🤖 AI Summary
Visually impaired users frequently experience uncertainty when navigating unfamiliar environments due to the absence of visual contextual cues. Existing pre-travel tools provide only static landmarks and turn-by-turn instructions, insufficient for developing robust spatial understanding. To address this, we propose the first street-view image–accessible AI agent specifically designed for visually impaired users. Our agent integrates multimodal large language models (MLLMs), street-view scene understanding, spatial semantic modeling, and trustworthy descriptive generation to support two interaction modes: route preview and virtual exploration—transforming static street-view imagery into dynamic, speech-based, semantically rich environmental descriptions. It introduces the first MLLM-centric, interactive street-view understanding paradigm, enabling a semantic leap from raw pixels to spatial cognition. A user study (N=10) demonstrates significant improvements in environmental awareness; technical evaluation shows 72% description accuracy, 95% coverage of critical visual elements, and robust performance on low-quality or outdated imagery.
📝 Abstract
People who are blind or have low vision (BLV) may hesitate to travel independently in unfamiliar environments due to uncertainty about the physical landscape. While most tools focus on in-situ navigation, those exploring pre-travel assistance typically provide only landmarks and turn-by-turn instructions, lacking detailed visual context. Street view imagery, which contains rich visual information and has the potential to reveal numerous environmental details, remains inaccessible to BLV people. In this work, we introduce SceneScout, a multimodal large language model (MLLM)-driven AI agent that enables accessible interactions with street view imagery. SceneScout supports two modes: (1) Route Preview, enabling users to familiarize themselves with visual details along a route, and (2) Virtual Exploration, enabling free movement within street view imagery.
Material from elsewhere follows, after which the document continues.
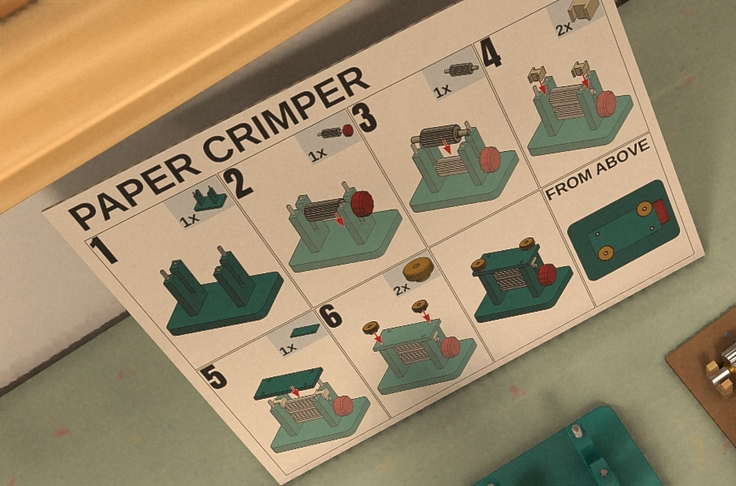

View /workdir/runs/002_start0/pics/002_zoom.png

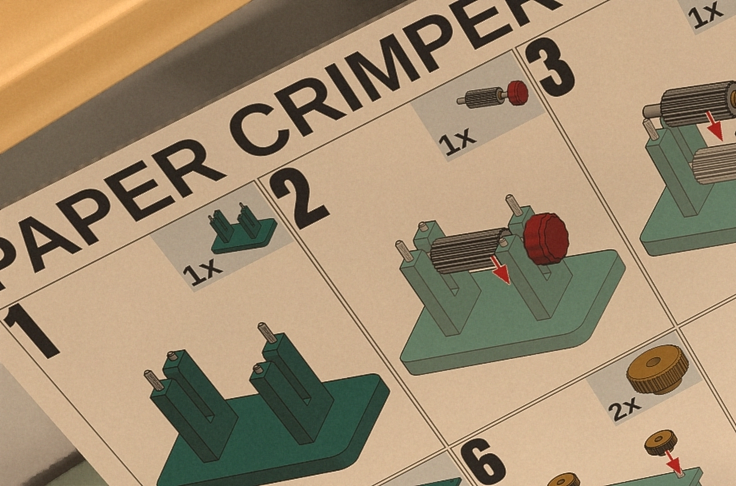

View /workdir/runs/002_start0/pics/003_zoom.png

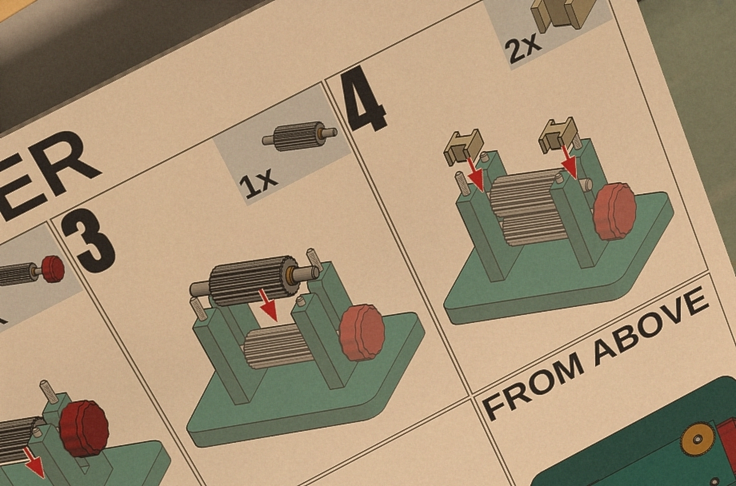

Our user study (N=10) demonstrates that SceneScout helps BLV users uncover visual information otherwise unavailable through existing means. A technical evaluation shows that most descriptions are accurate (72%) and describe stable visual elements (95%) even in older imagery, though occasional subtle and plausible errors make them difficult to verify without sight. We discuss future opportunities and challenges of using street view imagery to enhance navigation experiences.